Matthews met a white woman from Rocky Mount who only used plants from the Bible. The healer pulled out a jar of balsam pear, a subtropical vine that came to this country from West Africa that Matthews had learned about from Dupree. “Sharing of information and incorporating it into one’s practice was truly remarkable,” said Matthews. Dupree would make and then urge people to take sassafras tonic and poke salad in the spring because they were blood purifiers. She cautioned that poke salad could be poisonous unless only the young greens were eaten after thorough washing. Knowledge such as this was not only critical, but as in this example, can be life saving. Poke is now being studied for its anti tumor properties. Dupree’s knowledge and generosity earned her fame far and wide, said Walter Shepard, founding director of Health Service Research at ECU Brody School of Medicine and one of the producers of “Little Medicine Thing” in 1978.

The critical importance of herbalists and healers to the health and survival of a community is true not only in the US but around the world. In Curative Powers: Medicine and Empire in Stalin’s Central Asia (Russian and East European Studies), Paula Michaels discusses the communist campaign against traditional religious and medical practitioners, especially mullahs and shamans, during the first decades of the Soviet regime in Kazakhstan.
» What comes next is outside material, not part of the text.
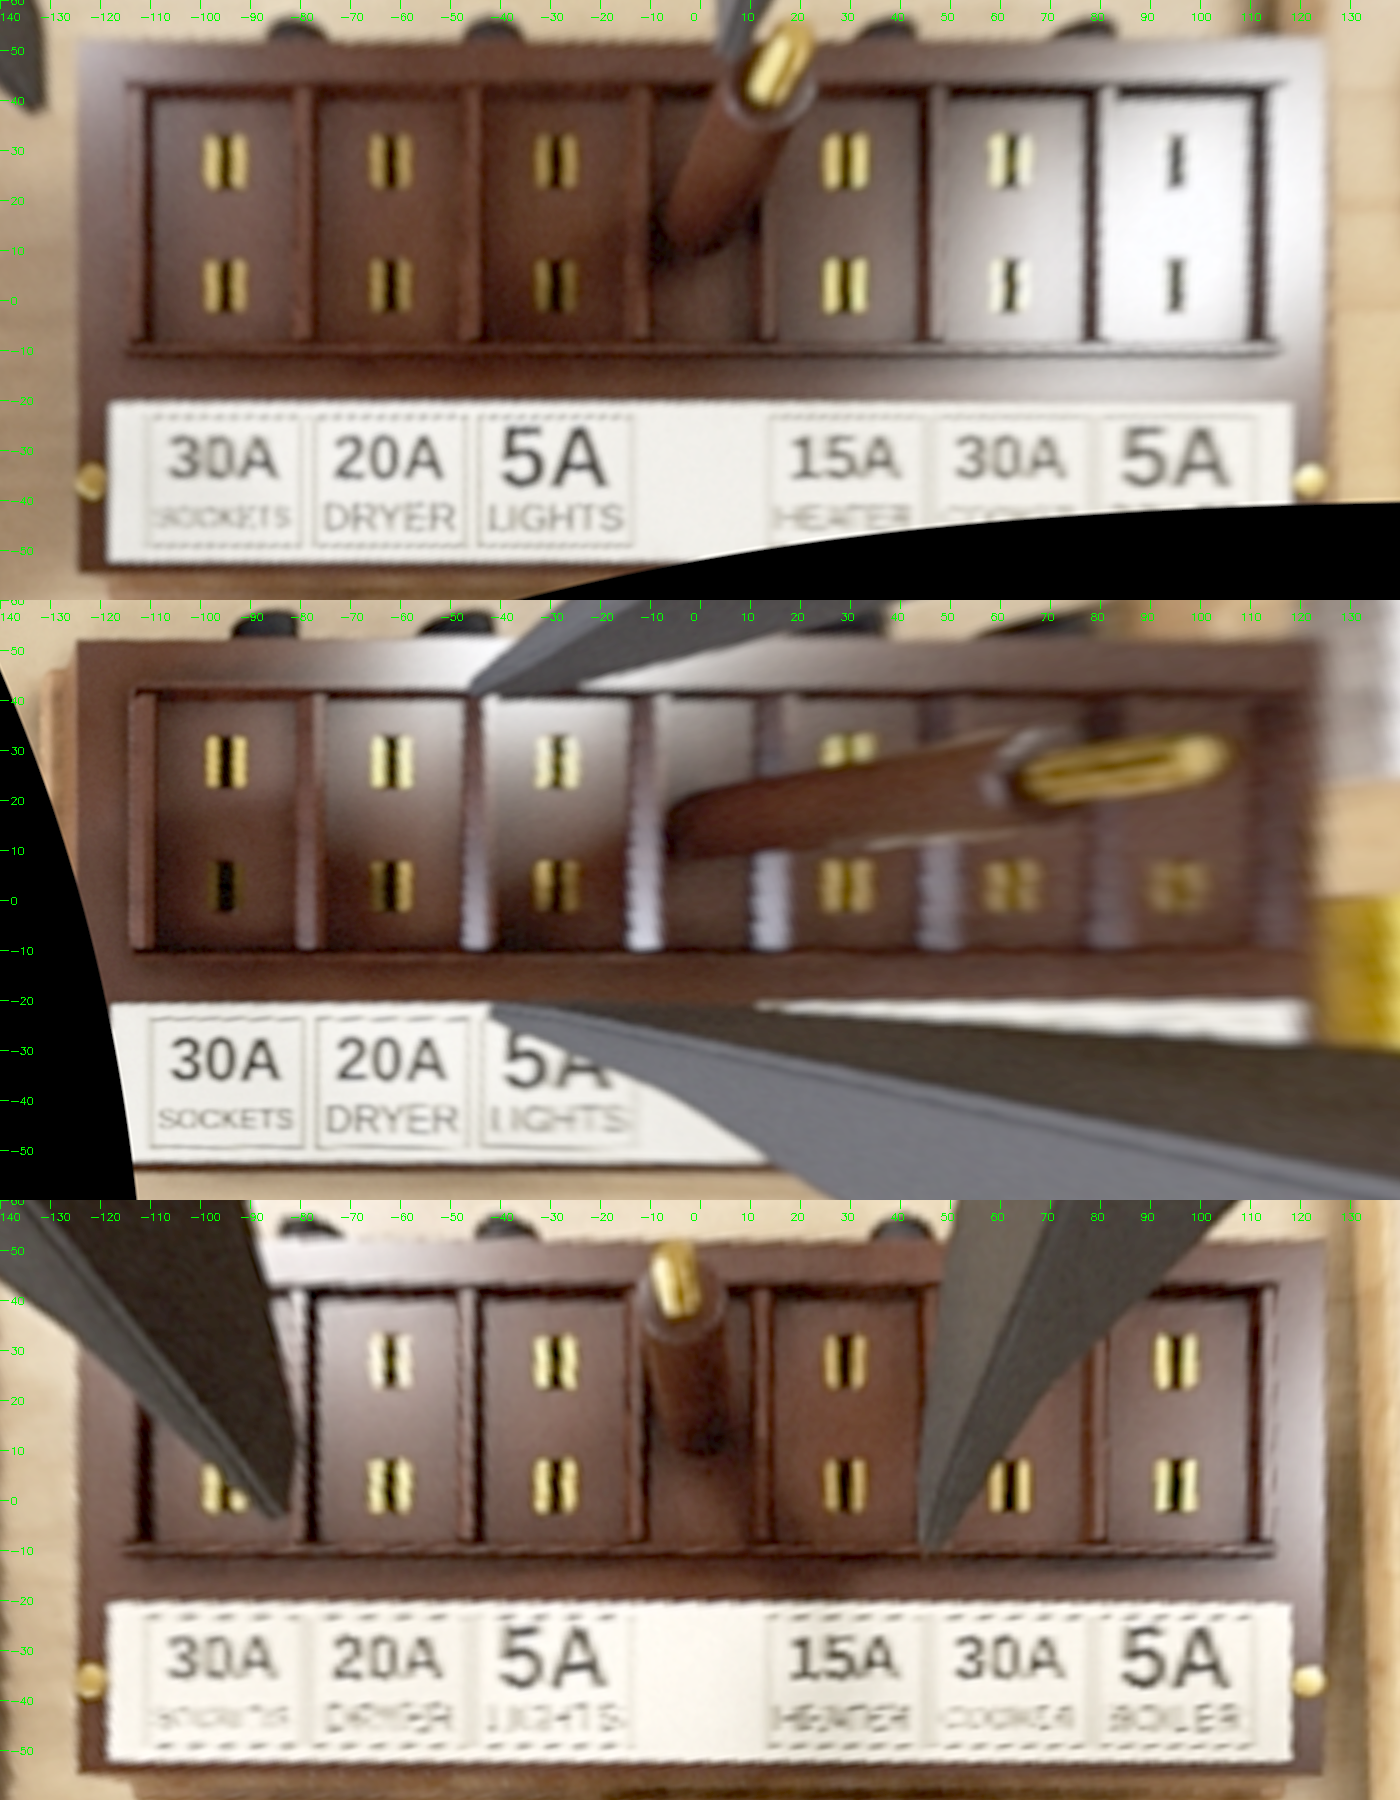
She also addresses the efforts of Soviet medical propaganda to persuade the local population to distrust traditional healers. Due to the targeting of the shamans and mullahs, the number of healers knowledgeable about the healing uses of local plants diminished precipitously during Soviet occupation.  However, when Kazakhstan became independent, there were efforts made to revive traditional healing practices. One such effort was the recirculation of knowledge about Arctic root or Rhodiola, which had been used for centuries as an adaptogen (a natural substance which helps the body adapt to stress and to exert a normalizing effect upon bodily processes). It had been all but forgotten due to the splintering and fragmentation of the network of traditional healers, but was brought back through various efforts, including an American herbalist who spent several years in Kazakhstan bringing together the shamans who had survived and aiding in the dissemination of their knowledge. In The Way of the Shaman and the Revival of Spiritual Healing in Post-Soviet Kazakhstan and Kyrgyzstan, the author points out that despite many years of Soviet rule in Central Asia, traditional medical beliefs and practices were not eradicated and their revival has been noticeable in the independent republics of Kazakhstan and Kyrgyzstan. Religious and magical healing, including shamanism, are important parts of this renewed tradition. He goes on to say that the adaptation of traditions, including syncretism, borrowings, reinterpretation and transformation, should be confused with invented traditions.

Thanks to all the people who have helped to revive and disseminate the herbal and healing practices that have kept millions of people, might I say billions, happy and healthy. In this case, to Mark and Ersine for their dedication to making the world a better place.